Nikki Floyd and Kiara Maria Vigil Named Bolin Fellows

Media contact: Noelle Lemoine, communications assistant; tele: (413) 597-4277; email: [email protected]

WILLIAMSTOWN, Mass., October 29, 2010 — Williams College has selected two Gaius Charles Bolin Fellows to teach at the college for the next two years while they finish advanced degrees. The fellows Nikki Floyd and Kiara Maria Vigil began teaching at the college this fall.

Floyd, a Ph.D. candidate in Japanese literature at Yale, is the Bolin Fellow in Asian Studies. She is currently writing her dissertation on “Japanese Proletarian Literature and the Korea Question.” Floyd has studied at Seoul National University in Korea and the Inter-University Center in Yokohama, Japan. She has experience teaching Elementary Japanese I & II, Literary Modernization in Japan and Korea, and Modern Japanese Fiction. Floyd received her M.A. in Japanese studies from the University of Massachusetts at Amherst in 2004 and her B.A. in history from Ohio University in 1999.

Vigil, Bolin Fellow in American Studies, is a Ph.D. candidate in the Program in American Culture at the University of Michigan, Ann Arbor. Her dissertation is titled “Stories in Red and Write: Indian Intellectuals in the American Imagination, 1880-1930.” Her teaching and research interests include American literature, especially from the late nineteenth to early twentieth century; literature of minority racial and ethnic groups, especially Native American; American literary history and Native American cultural history; and feminist, queer, and postcolonial literary theory and criticism. She received her M.A. in liberal studies (cultural studies) from Dartmouth College in 2006 as well as her M.A. in the teaching of social studies from Columbia University’s Teachers College in 1998, and her B.A. in history from Tufts University in 1997.

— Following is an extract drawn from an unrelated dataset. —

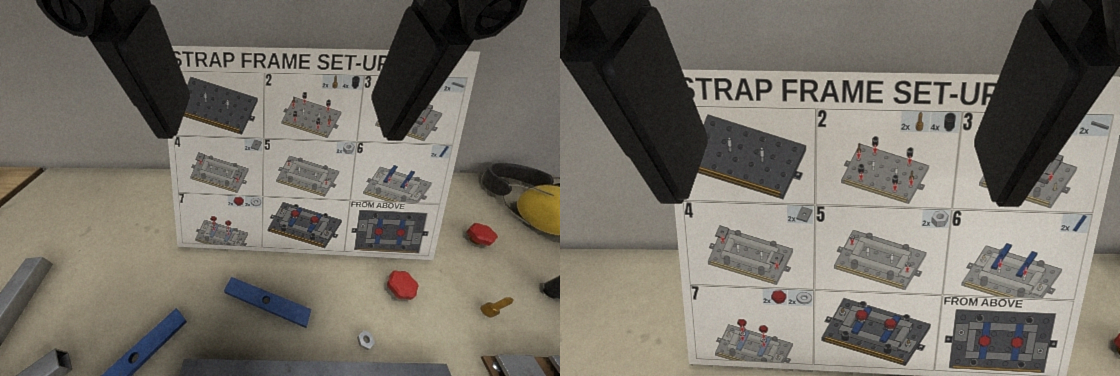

The Bolin Fellowships were established in 1985, on the centennial of the admission of the college’s first black graduate, Gaius Charles Bolin. The fellowships are designed to promote diversity on college faculties, encouraging students from underrepresented groups, including ethnic minorities, first-generation college graduates, women in predominantly male fields, and disabled scholars, to complete graduate degrees and pursue careers in college teaching. Up to three scholars are appointed each year, and each scholar teaches one course in each of the two years at the college. The program was enhanced in 2009-10, before which the fellowship lasted one year and was only open to Ph.D. candidates. Post-MFA artists are also encouraged to apply under the enhanced program.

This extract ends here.